Les fjords se succèdent en chapelets, profonds à perte de vue, encaissés de hautes montagnes abruptes aux découpes brutales rocailleuses couvertes de conifères ; dans l’eau sombre et froide, en tous lieux des bateaux indispensables à la pêche vitale alimentaire et aux déplacements. Peu de petits villages, les immensités de forêt règnent en maître.

On marque une pause devant la stèle du Cercle Polaire, symbole mythique, non sans émotion ; encore loin devant, lentement, on traverse Trömse, dernière petite ville, à cheval sur un fjord, entourée de montagnes toujours plus ou moins enneigées même en été ; toutes les maisons de bois peintes sont multicolores ; la vie s’est installée ici il y a 6 000 ans ; ce devait être très rude !

On longe les îles Lofoten, par dizaines, petits îlots rocheux qui émergent de la mer, ensoleillés de jaune doré, d’orangé, de reflets miroirs ; des Vikings ont-ils fracassé leurs drakkars contre ce fantastique chambardement géologique ? c’est plus que probable…

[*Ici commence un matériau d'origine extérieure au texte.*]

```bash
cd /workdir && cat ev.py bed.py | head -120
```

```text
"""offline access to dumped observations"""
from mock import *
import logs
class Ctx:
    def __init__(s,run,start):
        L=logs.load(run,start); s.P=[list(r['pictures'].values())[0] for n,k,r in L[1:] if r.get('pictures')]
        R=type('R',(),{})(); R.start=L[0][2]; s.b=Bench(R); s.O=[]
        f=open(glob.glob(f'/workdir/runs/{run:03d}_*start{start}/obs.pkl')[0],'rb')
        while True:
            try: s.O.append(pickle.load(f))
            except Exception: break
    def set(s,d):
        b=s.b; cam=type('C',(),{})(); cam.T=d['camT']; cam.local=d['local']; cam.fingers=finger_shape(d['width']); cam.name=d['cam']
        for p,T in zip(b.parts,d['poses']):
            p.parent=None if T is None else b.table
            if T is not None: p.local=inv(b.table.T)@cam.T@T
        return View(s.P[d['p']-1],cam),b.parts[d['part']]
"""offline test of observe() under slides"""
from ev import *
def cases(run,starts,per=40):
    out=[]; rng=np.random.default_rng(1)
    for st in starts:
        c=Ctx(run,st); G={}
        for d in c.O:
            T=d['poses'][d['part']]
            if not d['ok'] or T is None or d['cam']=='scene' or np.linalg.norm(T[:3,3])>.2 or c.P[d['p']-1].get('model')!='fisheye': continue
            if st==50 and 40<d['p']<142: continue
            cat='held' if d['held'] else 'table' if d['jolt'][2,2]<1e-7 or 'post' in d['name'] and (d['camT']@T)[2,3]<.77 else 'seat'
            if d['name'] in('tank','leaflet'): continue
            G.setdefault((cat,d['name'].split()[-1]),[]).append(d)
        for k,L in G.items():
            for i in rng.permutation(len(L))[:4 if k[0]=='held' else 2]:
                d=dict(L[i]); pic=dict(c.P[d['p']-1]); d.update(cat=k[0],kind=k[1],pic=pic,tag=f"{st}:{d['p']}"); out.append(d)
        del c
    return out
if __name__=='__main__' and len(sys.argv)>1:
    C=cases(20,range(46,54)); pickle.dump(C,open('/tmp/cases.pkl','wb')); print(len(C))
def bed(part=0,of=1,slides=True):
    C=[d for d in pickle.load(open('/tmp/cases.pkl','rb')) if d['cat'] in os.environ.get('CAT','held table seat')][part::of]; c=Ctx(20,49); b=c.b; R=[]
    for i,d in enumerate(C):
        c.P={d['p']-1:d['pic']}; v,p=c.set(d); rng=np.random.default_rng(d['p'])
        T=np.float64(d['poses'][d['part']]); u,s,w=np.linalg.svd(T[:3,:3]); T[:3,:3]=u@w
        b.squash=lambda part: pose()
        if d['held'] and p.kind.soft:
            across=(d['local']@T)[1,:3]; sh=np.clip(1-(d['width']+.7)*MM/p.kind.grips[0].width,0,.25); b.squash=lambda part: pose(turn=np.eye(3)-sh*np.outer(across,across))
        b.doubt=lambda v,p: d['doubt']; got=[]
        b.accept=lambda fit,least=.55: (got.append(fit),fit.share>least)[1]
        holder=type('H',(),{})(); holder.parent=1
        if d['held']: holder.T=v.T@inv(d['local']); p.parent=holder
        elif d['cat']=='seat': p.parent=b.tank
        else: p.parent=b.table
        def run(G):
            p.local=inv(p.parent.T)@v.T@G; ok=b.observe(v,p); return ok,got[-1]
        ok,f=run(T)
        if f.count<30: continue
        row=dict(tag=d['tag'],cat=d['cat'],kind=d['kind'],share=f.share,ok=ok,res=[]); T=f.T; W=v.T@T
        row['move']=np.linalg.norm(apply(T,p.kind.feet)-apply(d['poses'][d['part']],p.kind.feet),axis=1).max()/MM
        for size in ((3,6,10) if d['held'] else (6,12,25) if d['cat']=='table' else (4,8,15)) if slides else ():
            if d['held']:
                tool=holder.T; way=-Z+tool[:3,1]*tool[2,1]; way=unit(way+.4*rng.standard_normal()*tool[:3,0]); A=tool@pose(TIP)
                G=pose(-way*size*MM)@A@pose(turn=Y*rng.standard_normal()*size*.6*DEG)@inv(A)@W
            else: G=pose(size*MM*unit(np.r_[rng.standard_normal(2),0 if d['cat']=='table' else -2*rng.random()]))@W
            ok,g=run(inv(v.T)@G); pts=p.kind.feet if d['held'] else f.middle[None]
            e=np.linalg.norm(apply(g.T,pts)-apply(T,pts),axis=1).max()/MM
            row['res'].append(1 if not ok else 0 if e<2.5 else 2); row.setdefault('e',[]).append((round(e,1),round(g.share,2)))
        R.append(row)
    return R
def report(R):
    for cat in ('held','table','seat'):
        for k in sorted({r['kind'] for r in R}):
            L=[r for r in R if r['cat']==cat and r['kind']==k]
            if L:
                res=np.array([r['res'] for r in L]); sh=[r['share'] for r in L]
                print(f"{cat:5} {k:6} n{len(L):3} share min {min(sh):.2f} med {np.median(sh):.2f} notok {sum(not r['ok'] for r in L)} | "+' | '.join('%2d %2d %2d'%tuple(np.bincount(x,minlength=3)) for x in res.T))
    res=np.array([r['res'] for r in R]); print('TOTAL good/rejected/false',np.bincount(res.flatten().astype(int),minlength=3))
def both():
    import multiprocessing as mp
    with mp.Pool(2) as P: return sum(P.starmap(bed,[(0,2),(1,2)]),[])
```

Encore un long chemin tout aussi périlleux et enfin le panneau affiche en plusieurs langues ; « ici commence la Laponie » ; j’y suis !

Mini hameau de maisons de bois ; on me présente mon guide, un jeune homme du crû ; le traineau nous attend, huit chiens magnifiques piaffent d’impatience ; c’est parti, emmitouflée dans des couvertures de fourrure.

Petite maison, pièce unique toute meublée de bois, sols parquetés et couverts de tissus épais et fourrures, la cheminée flambe, douce chaleur magique.
Ici la fourrure n’est pas un signe ostentatoire de richesse ni de trophée de safari de luxe ; sa présence est des plus fonctionnelle.
On parle tous les deux un anglais approximatif ! repas, je me couche dans le lit, lui sur un genre de banc avec coussins.
Dehors, il prend tout son temps à s’occuper de sa meute ; d’abord ils le méritent pour leur travail si précieux et puis je les soupçonne de liens affectifs, même si ni les animaux ni l’homme ne le manifestent.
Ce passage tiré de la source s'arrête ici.